I read this sentence THEOREM 5.62. A function $f : [a,b] → R $ is of bounded variation iff f can be written as the difference of two increasing functions , that is, f = g−h on [a,b] for two increasing functions g,h. PROOF (⇐=) This part is clear, by Example 5.59 (ii)...
Example5.59(ii) is (ii) Every monotonic function on [a,b] is of bounded variation. For example, suppose that f is a decreasing function over [a,b]. Then for any ... (Example on decreasing function)
Hence every decreasing function is of bounded variation. Increasing function is also of bounded variation.
And i have question that difference of 2 increasing functions can be not of bounded variation? let. $h=f-g$ and $f,g$ are increasing functions. if $f(x)$ is sinusoidal like $ y=x+sin(\frac{1}{{x}^n}) $ vibrating function near y=x, then $f$ and let its inverse function ${f}^{-1}=g$, $h=f-g$ can becomes difference of two increasing functions, but not of bounded variation.

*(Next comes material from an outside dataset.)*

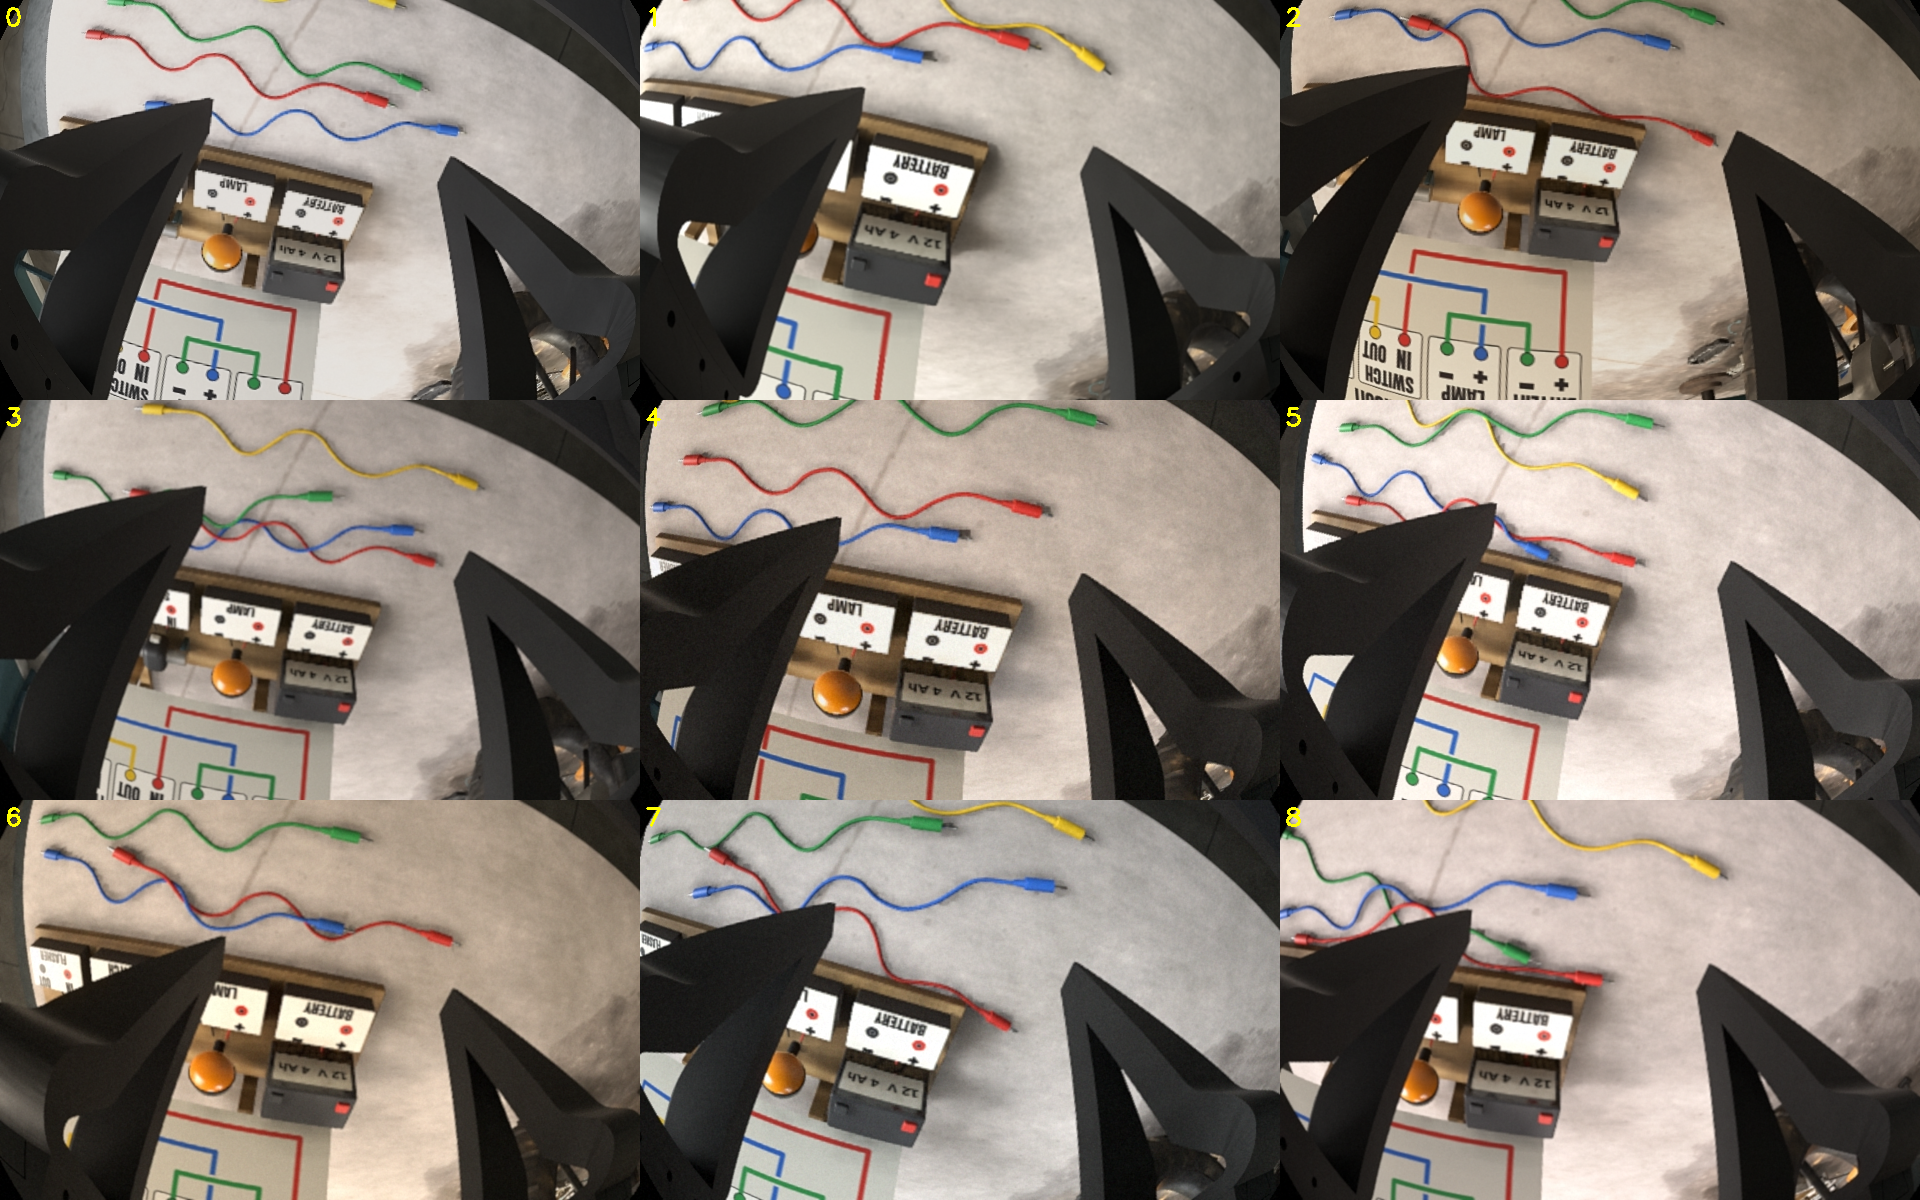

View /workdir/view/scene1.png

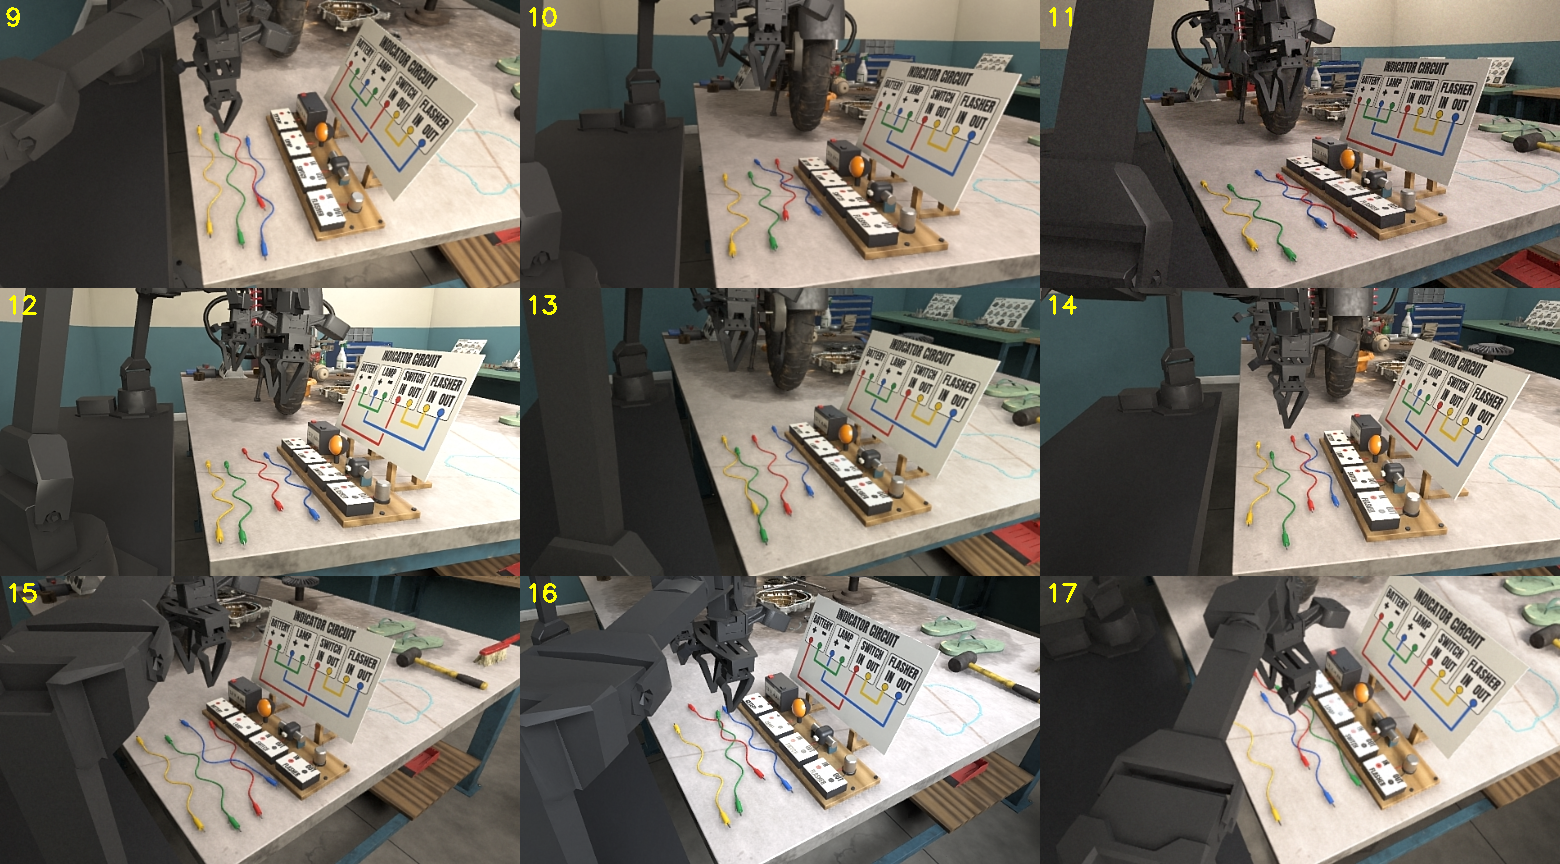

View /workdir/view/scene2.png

If it is true and i was wrong, i also think how to disprove it.
- If a function is vibrating near $y=x$ greater than y=x on any point, and smaller than $y=x$ at next point,... infinitely, then a function$f$ can not be inecrasing. 2)Even if a function$f$ is vibrating near $y=x$ infinitely, its total variation converges to a finite number If $f$ is increasing.
Please explain to me with example, and also I'm not fluent on english, thank you for any comment or correction on any fault in english.